Paris au défi de convaincre le Pentagone de rester au Sahel
La ministre française des Armées Florence Parly, attendue lundi à Washington, tentera de convaincre le Pentagone de ne pas retirer ses moyens militaires au Sahel, précieux soutien des troupes françaises aujourd’hui sous pression pour obtenir des résultats dans la lutte anti-djihadiste.
Au menu des discussions entre les deux alliés figurera également l’avenir de la coalition internationale anti-Etat islamique (EI) en Irak et Syrie, dans un contexte régional tendu.
Le chef d’état-major américain, le général Mark Milley, a récemment prévenu que les Etats-Unis entendaient réduire leur présence en Afrique, au moment même où Paris et ses partenaires sahéliens viennent d’annoncer des efforts accrus pour tenter de venir à bout de groupes djihadistes dont les attaques se multiplient.
Un retrait américain d’Afrique de l’Ouest constituerait un coup dur pour les 4.500 soldats français de l’opération Barkhane, déployés au Mali, au Niger et au Burkina Faso. Washington fournit en effet à Barkhane des capacités de renseignement et de surveillance, notamment grâce à ses drones, du ravitaillement en vol et du transport logistique, pour un coût de 45 millions de dollars par an.
« L’engagement américain est crucial dans la région car ils fournissent des capacités critiques, dont certaines ne sont pas substituables », avertit l’exécutif français.
– Rééquilibrage stratégique –
Un retrait militaire américain en Afrique « serait une mauvaise nouvelle pour nous », avait de son côté admis le président Emmanuel Macron, lors d’un sommet à Pau (sud-ouest de la France) le 13 janvier avec les chefs d’Etat sahéliens, qui ont eux-mêmes pressé Washington de maintenir ses opérations.
« J’espère pouvoir convaincre le président Trump que la lutte contre le terrorisme se joue aussi dans cette région, et que le sujet libyen n’est pas séparable de la situation au Sahel et dans la région du lac Tchad », avait insisté le chef de l’Etat français, évoquant le risque de « prolifération du terrorisme ».
« Comme l’a affirmé Florence Parly lors de son déplacement au Sahel (lundi et mardi, ndlr), il faut éviter qu’un rééquilibrage stratégique ne se fasse au détriment de notre action en bande sahélo-saharienne », a renchéri jeudi le porte-parole de l’état-major français, le colonel Frédéric Barbry.
De l’autre côté de l’Atlantique, la discussion reste ouverte. « La question sur laquelle nous travaillons avec les Français, c’est le niveau de soutien que nous leur apportons. Est-ce trop? Est-ce trop peu? Est-ce que c’est ce qu’il faut? », notait mi-janvier le général Milley.

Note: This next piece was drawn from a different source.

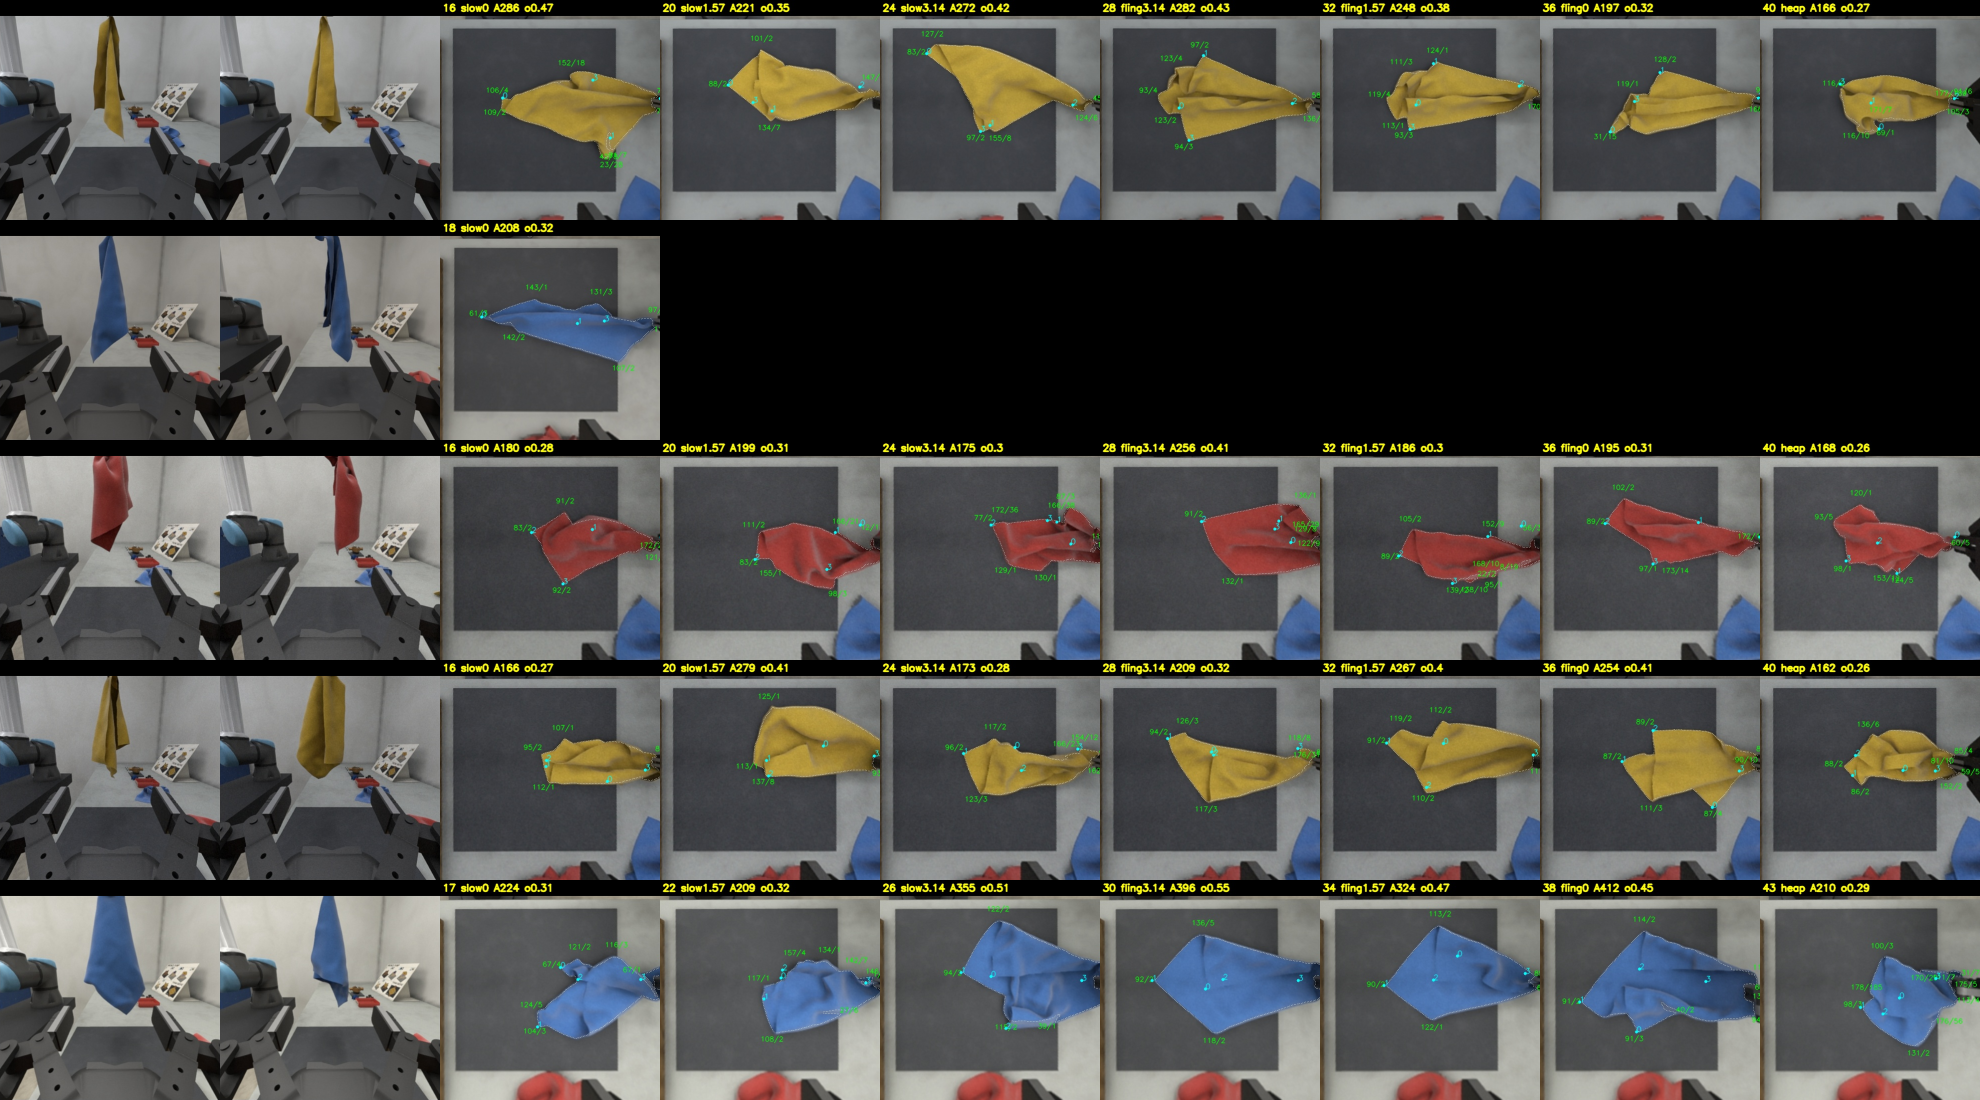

« Très franchement, aucune décision n’a encore été prise », a assuré mercredi le ministre américain de la Défense, Mark Esper, qui recevra Mme Parly lundi.
Mais pour les Etats-Unis, « la mission numéro un est la compétition avec la Russie et la Chine », comme l’énonce la Stratégie nationale de défense américaine de 2018, a rappelé le chef du Pentagone. Et « sur le plan du contre-terrorisme, je veux m’assurer que nous répondions en priorité aux menaces contre notre territoire national ».
Les Etats-Unis comptent entre 6.000 et 7.000 soldats dans l’Ouest du continent mais aussi à l’Est, notamment en Somalie. A Washington, Paris pourrait bénéficier de l’appui de parlementaires américains, démocrates comme républicains – dont le sénateur Lindsay Graham, très proche de Donald Trump – qui, dans trois lettres distinctes, ont récemment enjoint Mark Esper de ne pas retirer de moyens au commandement militaire américain en Afrique (Africom).
Mme Parly abordera également avec son homologue un autre dossier brûlant: le devenir de la coalition internationale anti-EI en Syrie et Irak, emmenée par Washington, dont la France souhaite ardemment la poursuite des opérations sous peine que le groupe djihadiste, auteur d’une série d’attentats sur son territoire, ne se reconstitue.
Mais la situation est volatile. Le Parlement irakien a voté début janvier en faveur du retrait des forces étrangères d’Irak – dont 5.200 soldats américains et quelque 150 Français. Une décision prise au surlendemain de la mort de l’emblématique général iranien Qassem Soleimani, tué par un tir de drone américain à Bagdad.
Or, l’Irak sert de base arrière pour les opérations de contre-terrorisme menées en Syrie, où sont en outre détenus des milliers de djihadistes dont des Occidentaux, fait-on valoir de source française.
Le président américain Donald Trump et son homologue irakien Barham Saleh se sont mis d’accord mercredi à Davos sur la nécessité de maintenir leur coopération militaire. Sans fournir de détails.